Ce le ricorderemo per un pezzo, le strade vuote delle nostre città. E se la Fase 2 non andrà come tutti speriamo c’è anche la possibilità che tornino a svuotarsi tra qualche settimana o qualche mese, perché del Covid 19, nonostante gli sforzi di migliaia di scienziati in tutto il mondo, sappiamo ancora troppo poco.
E tuttavia qualche elemento di ottimismo c’è. Non viene dal vaccino, che forse non troveremo mai, ma dal comportamento responsabile tenuto da milioni di persone in tutto il mondo, e anche, un po’ a sorpresa, dalla grande maggioranza degli italiani.
Proprio così. Gli italiani, da sempre indisciplinati, insofferenti alle regole, disillusi nei confronti di un governo sentito come lontano e a volte oppressivo, scettici – non senza qualche ragione – nei confronti dei baracconi delle Regioni, sempre pronti a contestare tutto e tutti perché convinti di saperla più lunga degli altri su qualsiasi argomento all’ordine del giorno, quegli stessi italiani hanno accettato il distanziamento sociale, il blocco delle attività produttive, e tutte le misure che di volta in volta sono state proposte per combattere il virus. Perfino quando erano insufficienti, sbagliate o semplicemente in ritardo.

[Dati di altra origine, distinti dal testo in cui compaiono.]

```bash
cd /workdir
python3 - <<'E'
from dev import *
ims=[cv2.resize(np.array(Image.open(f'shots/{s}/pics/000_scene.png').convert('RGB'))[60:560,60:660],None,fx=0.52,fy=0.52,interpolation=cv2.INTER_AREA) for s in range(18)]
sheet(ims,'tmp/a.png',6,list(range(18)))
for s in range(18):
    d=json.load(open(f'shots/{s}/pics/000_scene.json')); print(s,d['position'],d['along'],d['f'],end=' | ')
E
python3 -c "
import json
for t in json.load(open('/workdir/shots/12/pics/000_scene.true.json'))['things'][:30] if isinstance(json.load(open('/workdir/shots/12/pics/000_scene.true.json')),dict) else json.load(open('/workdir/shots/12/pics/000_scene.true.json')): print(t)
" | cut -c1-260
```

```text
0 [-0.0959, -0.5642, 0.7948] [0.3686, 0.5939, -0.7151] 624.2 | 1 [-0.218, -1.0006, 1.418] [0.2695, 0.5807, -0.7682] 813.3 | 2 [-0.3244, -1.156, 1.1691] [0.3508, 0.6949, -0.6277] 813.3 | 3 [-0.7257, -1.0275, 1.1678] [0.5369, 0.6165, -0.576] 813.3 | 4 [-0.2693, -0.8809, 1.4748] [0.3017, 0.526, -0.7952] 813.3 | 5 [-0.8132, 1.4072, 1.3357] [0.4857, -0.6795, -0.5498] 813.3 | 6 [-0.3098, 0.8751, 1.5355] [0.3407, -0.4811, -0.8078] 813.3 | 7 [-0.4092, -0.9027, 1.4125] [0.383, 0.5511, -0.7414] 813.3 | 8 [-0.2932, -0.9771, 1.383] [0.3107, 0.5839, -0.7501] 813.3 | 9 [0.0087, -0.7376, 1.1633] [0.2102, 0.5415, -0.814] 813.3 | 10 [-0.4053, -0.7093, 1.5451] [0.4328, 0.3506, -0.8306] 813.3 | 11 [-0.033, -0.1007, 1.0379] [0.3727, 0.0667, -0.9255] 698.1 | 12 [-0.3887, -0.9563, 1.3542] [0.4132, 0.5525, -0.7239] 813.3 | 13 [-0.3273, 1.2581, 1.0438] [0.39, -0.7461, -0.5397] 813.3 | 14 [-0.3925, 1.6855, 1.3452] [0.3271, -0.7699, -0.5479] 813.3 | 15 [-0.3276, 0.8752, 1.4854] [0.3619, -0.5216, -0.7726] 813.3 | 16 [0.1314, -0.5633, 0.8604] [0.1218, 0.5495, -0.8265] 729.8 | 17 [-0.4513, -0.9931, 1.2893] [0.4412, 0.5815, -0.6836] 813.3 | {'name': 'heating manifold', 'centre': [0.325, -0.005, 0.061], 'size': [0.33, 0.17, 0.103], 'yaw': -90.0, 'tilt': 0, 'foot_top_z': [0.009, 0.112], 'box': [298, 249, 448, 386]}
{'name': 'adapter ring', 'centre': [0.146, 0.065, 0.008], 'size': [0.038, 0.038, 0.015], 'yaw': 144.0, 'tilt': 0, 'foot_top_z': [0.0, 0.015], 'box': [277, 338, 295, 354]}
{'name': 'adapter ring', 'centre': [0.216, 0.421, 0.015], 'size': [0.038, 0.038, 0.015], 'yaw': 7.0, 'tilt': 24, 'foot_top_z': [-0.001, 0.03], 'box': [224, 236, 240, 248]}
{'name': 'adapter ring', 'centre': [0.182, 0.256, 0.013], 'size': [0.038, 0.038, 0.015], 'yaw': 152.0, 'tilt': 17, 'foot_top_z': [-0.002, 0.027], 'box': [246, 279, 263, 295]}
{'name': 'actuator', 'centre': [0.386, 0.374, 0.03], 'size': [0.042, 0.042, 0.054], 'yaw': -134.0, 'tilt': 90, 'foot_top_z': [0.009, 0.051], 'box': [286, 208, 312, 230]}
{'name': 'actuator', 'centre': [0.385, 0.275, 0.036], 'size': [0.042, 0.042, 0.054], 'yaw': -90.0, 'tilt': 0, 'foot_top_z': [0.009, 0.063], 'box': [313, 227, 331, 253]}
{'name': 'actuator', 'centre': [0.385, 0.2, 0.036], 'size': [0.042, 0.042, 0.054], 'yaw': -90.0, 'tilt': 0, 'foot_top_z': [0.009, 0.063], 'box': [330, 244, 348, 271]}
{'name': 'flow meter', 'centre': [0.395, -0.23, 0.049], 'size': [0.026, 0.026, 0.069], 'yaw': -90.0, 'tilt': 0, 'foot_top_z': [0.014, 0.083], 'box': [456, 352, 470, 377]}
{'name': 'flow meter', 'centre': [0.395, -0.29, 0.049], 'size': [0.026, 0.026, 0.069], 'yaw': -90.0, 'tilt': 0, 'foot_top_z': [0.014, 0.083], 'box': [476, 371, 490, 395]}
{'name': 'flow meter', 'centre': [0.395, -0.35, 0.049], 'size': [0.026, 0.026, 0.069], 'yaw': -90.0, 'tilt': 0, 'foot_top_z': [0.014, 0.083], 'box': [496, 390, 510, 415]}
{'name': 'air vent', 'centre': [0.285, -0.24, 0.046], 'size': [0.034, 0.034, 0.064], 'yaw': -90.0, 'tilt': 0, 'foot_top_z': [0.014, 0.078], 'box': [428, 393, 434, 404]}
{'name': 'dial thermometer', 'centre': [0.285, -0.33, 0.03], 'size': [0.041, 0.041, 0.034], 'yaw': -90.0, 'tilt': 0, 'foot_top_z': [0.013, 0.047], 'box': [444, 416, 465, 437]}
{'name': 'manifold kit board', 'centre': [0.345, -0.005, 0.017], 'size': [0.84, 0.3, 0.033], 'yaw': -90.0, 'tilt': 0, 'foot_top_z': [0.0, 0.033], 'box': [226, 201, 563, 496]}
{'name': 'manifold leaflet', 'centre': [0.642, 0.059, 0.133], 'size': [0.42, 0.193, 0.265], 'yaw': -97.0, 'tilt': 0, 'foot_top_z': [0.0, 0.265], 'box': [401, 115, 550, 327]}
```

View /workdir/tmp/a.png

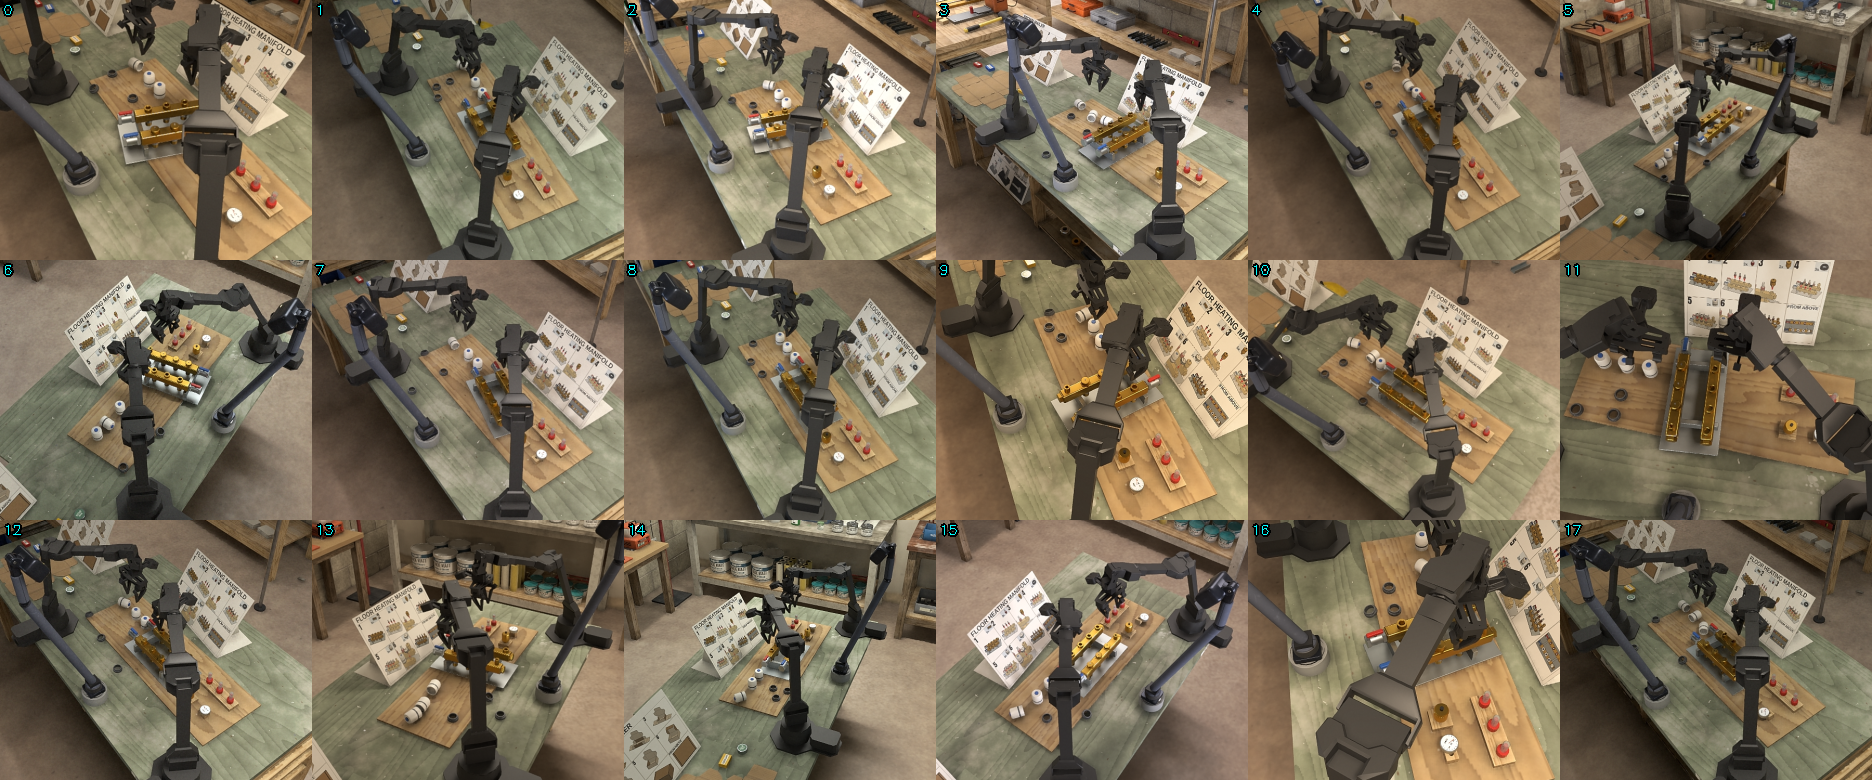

Forse lo abbiamo fatto per paura. Non solo delle sanzioni. Quegli ospedali presi d’assalto, quei reparti di terapia intensiva insufficienti, quelle bare trasportate nei forni crematori dai camion dell’esercito resteranno nella memoria collettiva come le grandi tragedie della seconda guerra mondiale. Ma la paura non spiega l’orgoglio collettivo che ha portato ad esporre alle finestre il tricolore , i concerti improvvisati dai balconi, le tante manifestazioni di solidarietà nei confronti di chi si è trovato in condizioni economiche difficili e ha trovato l’aiuto concreto di amici e conoscenti. Non spiega l’abnegazione di chi si è trovato in prima linea a combattere il virus, come il personale ospedaliero, e anche dei tanti che hanno combattuto silenziosamente sul loro posto di lavoro, come gli autisti dei mezzi pubblici o le commesse dei supermercati. Non spiega la voglia di ripartire che si respira nella società e nell’economia in questi primi giorni di rallentamento delle restrizioni
Da settantacinque anni l’Italia ha vissuto in pace, a parte qualche eccezione quando abbiamo mandato i nostri soldati a uccidere nelle missioni di pace o a bombardare senza rischi la Serbia, perché quella non era in grado di risponderci per le rime. Eravamo, e ancora siamo, uno dei paesi più ricchi del mondo, come dimostrano le statistiche vere, molto diverse da quelle esibite per tagliare le pensioni e chiedere sacrifici a chi ne aveva già fatti molti. Ci siamo cullati in un illusorio senso di sicurezza, confidando che tutto, alla fine sarebbe sempre andato bene. Un virus quasi invisibile, seicento volte più piccolo del diametro di un capello, ha spazzato via tutte le nostre certezze più consolidate. Ma proprio in questo momento incerto e difficile stiamo dimostrando di avere risorse inaspettate, che fanno ben sperare nel futuro. Esattamente come accadde negli anni della ricostruzione.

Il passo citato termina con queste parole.